The GBP/USD pair attracts some follow-through buying during the Asian session on Friday and looks to build on the overnight bounce from the 1.2975-1.2970 region, or a two-month low. Spot prices currently trade around the 1.3020-1.3025 area, up 0.10% for the day amid a modest US Dollar (USD) downtick, though any meaningful appreciating move still seems elusive.
The USD Index (DXY), which tracks the Greenback against a basket of currencies, pulls back from its highest level since early August as traders opt to take some profits off the table following a strong rally since the beginning of this month. That said, growing acceptance that the Federal Reserve (Fed) will proceed with modest rate cuts over the next year should limit the USD losses and cap the GBP/USD pair.
Furthermore, a surprise fall in the UK Consumer Price Index (CPI) to the lowest level since April 2021 and below the Bank of England's 2% target paves the way for further interest rate cuts. In fact, the money markets are now pricing in over a 90% chance that the UK central bank will lower borrowing costs by 25 basis points (bps) at its upcoming meeting in early November and cut rates again in December.
This might further hold back traders from placing aggressive bullish bets around the British Pound (GBP) and contribute to keeping a lid on the GBP/USD pair. Hence, it will be prudent to wait for strong follow-through buying before confirming that the recent retracement slide from the 1.3435 region, or the highest level since March 2022 touched last month has run its course and positioning for further gains.
Traders now look to the release of UK Retail Sales for some impetus ahead of the US housing market data – Building Permits and Housing Starts later during the early North American session. This, along with Fed Governor Christopher Waller's speech, will influence the USD and produce short-term opportunities around the GBP/USD pair, which seems poised to register losses for the third successive week.

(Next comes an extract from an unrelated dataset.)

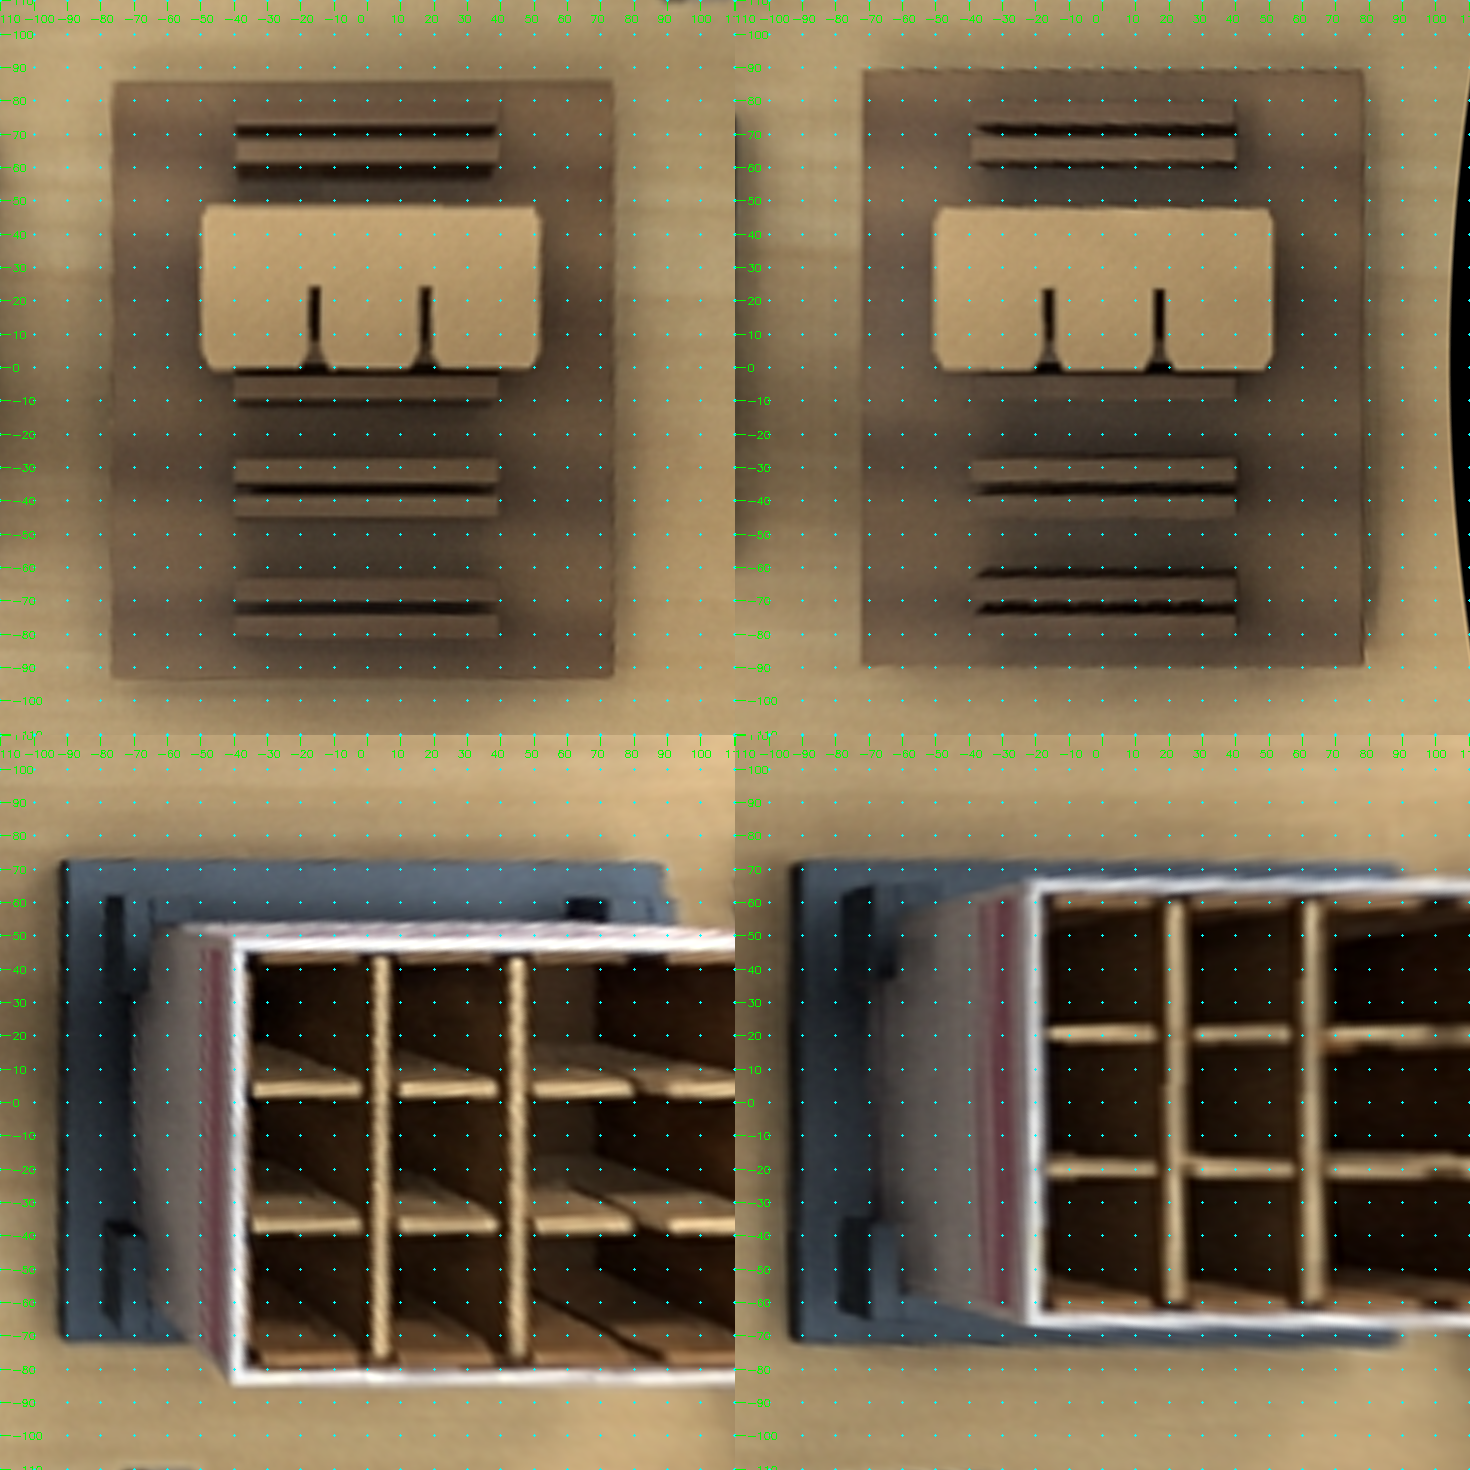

The Pound Sterling (GBP) is the oldest currency in the world (886 AD) and the official currency of the United Kingdom. It is the fourth most traded unit for foreign exchange (FX) in the world, accounting for 12% of all transactions, averaging $630 billion a day, according to 2022 data. Its key trading pairs are GBP/USD, also known as ‘Cable’, which accounts for 11% of FX, GBP/JPY, or the ‘Dragon’ as it is known by traders (3%), and EUR/GBP (2%). The Pound Sterling is issued by the Bank of England (BoE).
The single most important factor influencing the value of the Pound Sterling is monetary policy decided by the Bank of England. The BoE bases its decisions on whether it has achieved its primary goal of “price stability” – a steady inflation rate of around 2%. Its primary tool for achieving this is the adjustment of interest rates. When inflation is too high, the BoE will try to rein it in by raising interest rates, making it more expensive for people and businesses to access credit. This is generally positive for GBP, as higher interest rates make the UK a more attractive place for global investors to park their money. When inflation falls too low it is a sign economic growth is slowing. In this scenario, the BoE will consider lowering interest rates to cheapen credit so businesses will borrow more to invest in growth-generating projects.
Data releases gauge the health of the economy and can impact the value of the Pound Sterling. Indicators such as GDP, Manufacturing and Services PMIs, and employment can all influence the direction of the GBP. A strong economy is good for Sterling. Not only does it attract more foreign investment but it may encourage the BoE to put up interest rates, which will directly strengthen GBP. Otherwise, if economic data is weak, the Pound Sterling is likely to fall.
Another significant data release for the Pound Sterling is the Trade Balance. This indicator measures the difference between what a country earns from its exports and what it spends on imports over a given period. If a country produces highly sought-after exports, its currency will benefit purely from the extra demand created from foreign buyers seeking to purchase these goods. Therefore, a positive net Trade Balance strengthens a currency and vice versa for a negative balance.